On the other hand, and as a consequence, also, of those exceptional circumstances, there is also verification of the occurrence of alteration of the product's characteristics, in terms of entailing supplementary treatments and processing, generating additional losses, in order to make it adequate for the use that was proper to it.
It was not possible, however, to ascertain the specific amount of such additional losses.
Having verified these facts, it becomes necessary to assess their legal effects.
Part of the losses in question consist of losses in storage, and part in losses in production, and not, as AT states in the arbitral context, due to "a fact "unforeseeable" and "inevitable", reducible to the concept of "fortuitous event or force majeure"". Effectively, both the storage and the production process occurred in normal conditions, but which were prolonged over time. Indeed, the regime of article 50/1 of the CIEC easily shows that it is not a case that falls within its scope. Effectively, as the rule in question requires that the losses "are communicated to the customs authority, for purposes of confirmation and verification, up to the 2nd business day following the day of their occurrence", it is immediately evident that fortuitous event or force majeure is a notorious fact – which implies that its public witnessing leaves no doubts as to the beginning of the short period to be observed – and well delimited in time, not therefore identifying with the mere passing of time. Effectively, the nature of the losses in question is diluted throughout the totality of the temporal course of storage, and the production process, it being impossible, therefore, to fix the starting point of the period referred to in article 50/1 of the CIEC.
Thus, and as was written in the aforementioned Decision of the TCA-North of 15-11-2013, delivered in process 00204/07.5BEBRG:
"As Sérgio Vasques refers, the factual presupposition of the tax is, in this case, a «complex presupposition, of progressive formation, resulting from the necessary combination of two elements, the last of which has the function of perfecting the tax fattispecie. In other words: the tax obligation cannot be considered as arising unless upon the introduction into consumption» (in «The Excise Duties», 2001, p. 303).
However, no. 1 of article 7 cited deems the tax exigible, not only at the moment of its introduction into consumption, but also at the moment of the establishment of losses that should be taxed in accordance with the code. Will the establishment of losses in itself be a tax-generating fact?

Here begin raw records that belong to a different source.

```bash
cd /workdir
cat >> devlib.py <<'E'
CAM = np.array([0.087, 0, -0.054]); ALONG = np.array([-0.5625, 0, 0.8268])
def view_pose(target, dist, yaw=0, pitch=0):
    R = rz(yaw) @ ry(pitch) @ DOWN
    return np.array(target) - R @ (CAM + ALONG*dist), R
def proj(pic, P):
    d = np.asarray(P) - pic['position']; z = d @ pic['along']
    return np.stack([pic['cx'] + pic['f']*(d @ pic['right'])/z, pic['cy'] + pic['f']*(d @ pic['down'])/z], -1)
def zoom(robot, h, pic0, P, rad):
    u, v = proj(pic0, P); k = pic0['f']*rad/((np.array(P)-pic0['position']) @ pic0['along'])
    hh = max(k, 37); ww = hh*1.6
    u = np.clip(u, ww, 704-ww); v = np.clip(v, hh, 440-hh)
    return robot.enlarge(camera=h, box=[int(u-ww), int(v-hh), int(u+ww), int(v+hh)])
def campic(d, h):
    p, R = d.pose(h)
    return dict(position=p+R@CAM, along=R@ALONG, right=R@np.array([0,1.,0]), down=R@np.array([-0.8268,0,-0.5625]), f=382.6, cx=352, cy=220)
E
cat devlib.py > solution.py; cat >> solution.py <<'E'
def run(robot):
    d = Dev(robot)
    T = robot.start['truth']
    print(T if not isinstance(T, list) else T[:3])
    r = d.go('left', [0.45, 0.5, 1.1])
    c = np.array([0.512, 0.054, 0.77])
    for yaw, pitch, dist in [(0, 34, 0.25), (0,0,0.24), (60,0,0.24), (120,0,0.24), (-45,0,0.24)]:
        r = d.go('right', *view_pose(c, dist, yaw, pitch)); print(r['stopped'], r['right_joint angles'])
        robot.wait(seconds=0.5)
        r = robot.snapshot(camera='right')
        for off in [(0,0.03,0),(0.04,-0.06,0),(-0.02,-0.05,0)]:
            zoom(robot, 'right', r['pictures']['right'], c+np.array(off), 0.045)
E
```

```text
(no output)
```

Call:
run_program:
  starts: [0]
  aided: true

We can in advance state that the establishment of losses in itself never constitutes a tax-generating fact. What occurs is that losses, in certain circumstances, imply the exit of products from a suspension of duties regime and the law makes equivalent this situation to the introduction into consumption for purposes of tax exigibility – subparagraph a) of no. 2 of the same Code. It is in these situations that, in accordance with the terminology of its no. 1, they must «be taxed in accordance with this Code».
Let us then see what are the two situations of losses that should be taxed: losses in production, storage or circulation (articles 37 to 40) and losses due to fortuitous event or force majeure (article 40).
In either case, the losses are relevant to the extent that they exceed the value of the legal exemption. The great difference between them is that, in the first case, the fact from which the loss derives is unknown, whereas in the second case, that fact is known, there only remaining to establish responsibility for its occurrence.
In the first case – in which the fact from which the loss derives is unknown – the legal presumption emerges that «the products did not simply disappear, but were irregularly introduced into consumption» (Sérgio Vasques, op. cit., p. 325). In the second case – in which the fact from which the loss derives is known – it is already known that the products were not introduced into consumption nor will be, because they are destroyed or rendered useless, but the law is satisfied here with the fact that they are no longer in suspension for a reason that is attributable to the economic operator, holding it responsible for its deterioration.
The establishment of the exemptions thus constitutes a legal presumption: the presumption that the remaining product was introduced into consumption, in the first case (see article 40, no. 2, subparagraph d), of the Code, in the wording then in force); the presumption that there was culpable non-compliance with the prescriptions relating to the transport of the merchandise in the second case (its article 41).".
In the present case, the Claimant demonstrates, as has been seen, the occurrence of specific circumstances, susceptible to giving rise to a level of losses greater than that which results from normal storage and production processes.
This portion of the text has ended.